昨日今日は会社のホワイトボードに“休”と書き込んだ。休みといってもこの時期に作業を止められるわけがなくパソコンを手放せないが、ともかく2日間会社には出ないことを決め込んだ。というのも。
ついにお袋の引越しを敢行したのである。昭和39年の嫁入り以来、荒川区民として下町のチャキチャキおばさんを演じてきた。かつては電気屋を営んでいたからご近所づきあいはうまい方で、それでいてへりくだるようなことがない明るいキャラだった。が、そんなご近所さんは荒川区からひとりまたひとりと出て行った。亡くなってしまった方も多くいて、親しい友は2人になっちまったとこぼし始めてもう数年が経つ。

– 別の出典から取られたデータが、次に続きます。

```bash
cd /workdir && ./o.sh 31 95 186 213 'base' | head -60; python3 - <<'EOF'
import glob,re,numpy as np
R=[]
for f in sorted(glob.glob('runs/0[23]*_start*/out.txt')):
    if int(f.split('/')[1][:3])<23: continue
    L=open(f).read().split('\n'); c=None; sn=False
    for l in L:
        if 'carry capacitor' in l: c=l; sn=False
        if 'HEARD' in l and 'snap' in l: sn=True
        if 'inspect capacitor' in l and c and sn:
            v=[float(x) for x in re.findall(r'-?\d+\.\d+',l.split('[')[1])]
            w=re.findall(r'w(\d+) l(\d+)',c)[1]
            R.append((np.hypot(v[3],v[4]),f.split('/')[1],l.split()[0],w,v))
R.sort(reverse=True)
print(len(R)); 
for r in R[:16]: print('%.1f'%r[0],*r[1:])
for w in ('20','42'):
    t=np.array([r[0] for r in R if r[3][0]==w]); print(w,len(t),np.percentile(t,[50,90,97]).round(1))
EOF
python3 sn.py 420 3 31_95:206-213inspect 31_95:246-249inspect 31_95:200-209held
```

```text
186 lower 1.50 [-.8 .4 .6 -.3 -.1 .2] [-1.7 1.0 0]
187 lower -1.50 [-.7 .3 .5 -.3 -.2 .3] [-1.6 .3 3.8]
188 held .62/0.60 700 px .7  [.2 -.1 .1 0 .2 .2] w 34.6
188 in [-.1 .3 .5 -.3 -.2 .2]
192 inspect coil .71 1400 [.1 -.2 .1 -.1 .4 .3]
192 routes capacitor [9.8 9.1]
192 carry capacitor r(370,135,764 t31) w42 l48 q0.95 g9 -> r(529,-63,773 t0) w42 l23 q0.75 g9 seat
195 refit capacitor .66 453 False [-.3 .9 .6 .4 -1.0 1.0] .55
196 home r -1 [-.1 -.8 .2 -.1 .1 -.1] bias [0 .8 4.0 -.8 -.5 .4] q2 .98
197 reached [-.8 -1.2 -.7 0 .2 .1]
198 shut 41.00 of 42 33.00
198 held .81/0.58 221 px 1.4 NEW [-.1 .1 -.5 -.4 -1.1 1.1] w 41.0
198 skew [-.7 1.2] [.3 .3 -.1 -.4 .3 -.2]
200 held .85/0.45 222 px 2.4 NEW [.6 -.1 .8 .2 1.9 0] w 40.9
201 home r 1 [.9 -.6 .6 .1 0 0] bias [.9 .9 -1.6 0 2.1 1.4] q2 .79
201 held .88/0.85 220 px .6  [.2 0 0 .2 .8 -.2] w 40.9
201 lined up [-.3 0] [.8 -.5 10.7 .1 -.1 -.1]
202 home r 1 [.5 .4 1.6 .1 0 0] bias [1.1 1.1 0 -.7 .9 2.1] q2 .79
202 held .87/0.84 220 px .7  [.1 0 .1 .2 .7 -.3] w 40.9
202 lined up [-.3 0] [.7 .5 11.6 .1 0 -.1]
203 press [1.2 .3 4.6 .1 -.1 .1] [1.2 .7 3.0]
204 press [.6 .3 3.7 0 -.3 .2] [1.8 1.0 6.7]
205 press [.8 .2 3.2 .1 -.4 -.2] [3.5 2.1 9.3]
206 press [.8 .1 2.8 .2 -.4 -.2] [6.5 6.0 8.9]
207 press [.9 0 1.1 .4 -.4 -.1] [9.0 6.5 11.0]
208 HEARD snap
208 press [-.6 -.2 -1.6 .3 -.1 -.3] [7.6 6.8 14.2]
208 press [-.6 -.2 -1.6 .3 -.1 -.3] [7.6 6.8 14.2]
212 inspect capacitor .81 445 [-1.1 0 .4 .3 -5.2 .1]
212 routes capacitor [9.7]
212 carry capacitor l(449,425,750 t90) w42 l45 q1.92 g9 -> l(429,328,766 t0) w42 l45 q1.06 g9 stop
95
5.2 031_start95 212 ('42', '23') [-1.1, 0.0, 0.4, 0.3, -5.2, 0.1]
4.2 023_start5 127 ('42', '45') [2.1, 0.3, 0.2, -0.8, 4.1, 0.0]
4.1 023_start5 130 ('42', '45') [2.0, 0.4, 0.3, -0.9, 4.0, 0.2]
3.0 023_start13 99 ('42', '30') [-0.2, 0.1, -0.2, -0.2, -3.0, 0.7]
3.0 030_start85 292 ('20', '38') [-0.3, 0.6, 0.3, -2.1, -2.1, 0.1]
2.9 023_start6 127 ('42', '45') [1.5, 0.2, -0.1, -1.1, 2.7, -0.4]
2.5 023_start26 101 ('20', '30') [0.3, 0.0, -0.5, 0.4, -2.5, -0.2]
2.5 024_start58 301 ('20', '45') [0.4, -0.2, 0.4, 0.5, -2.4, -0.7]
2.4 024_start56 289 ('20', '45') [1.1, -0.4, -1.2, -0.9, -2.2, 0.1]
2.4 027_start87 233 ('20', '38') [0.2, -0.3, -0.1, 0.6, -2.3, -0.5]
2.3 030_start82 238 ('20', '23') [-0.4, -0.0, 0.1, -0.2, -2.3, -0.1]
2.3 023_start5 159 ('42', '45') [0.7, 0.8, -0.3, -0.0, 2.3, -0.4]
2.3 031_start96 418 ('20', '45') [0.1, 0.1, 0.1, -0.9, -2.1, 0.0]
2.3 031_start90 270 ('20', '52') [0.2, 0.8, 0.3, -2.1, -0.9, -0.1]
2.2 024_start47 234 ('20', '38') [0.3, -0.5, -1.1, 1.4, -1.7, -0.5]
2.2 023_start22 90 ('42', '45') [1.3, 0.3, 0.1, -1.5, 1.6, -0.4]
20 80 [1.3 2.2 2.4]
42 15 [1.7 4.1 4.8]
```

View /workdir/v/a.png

それでも離れないのは当然ながら理解でき、このまま我が家との同居はないかもしれないと思っていたところ、びっくりしたのは去年の大晦日である。年越しの電話を入れると「家を出されることになった」とのことだった。
4軒続きの長屋にはもうお袋しか住んでいなかった。親不孝だと思いながらも、親しい友人との時間はかけがいのないものだ。さらに家から電車で数駅のところで働いていたから、引っぺがすことはできないと静観してきた。まあ、元気なのだからよかろうとしていたが出されるのでは仕方がない。てなわけで、54年近い生活にピリオドを打ち、新しい人生をスタートさせることになった。
昨日の朝から弟夫婦と一緒に部屋を整え、終えたら今日は墓参りに出かける。彼岸のお参りに報告できるのは偶然にしてはよくできている。わが街に住んでくれることにはなったが同居は断られ、親不孝はまだまだ続く。狭い団地でなく、一緒に住みたくなるようなでっかい家だったら今日の墓参りは同居の報告だったかもしれない。情けない長男である。でもまだ諦めない。もっともっと努力して、胸を張って呼べるようになることを今日より目指す。今日の墓参りはその誓いだ。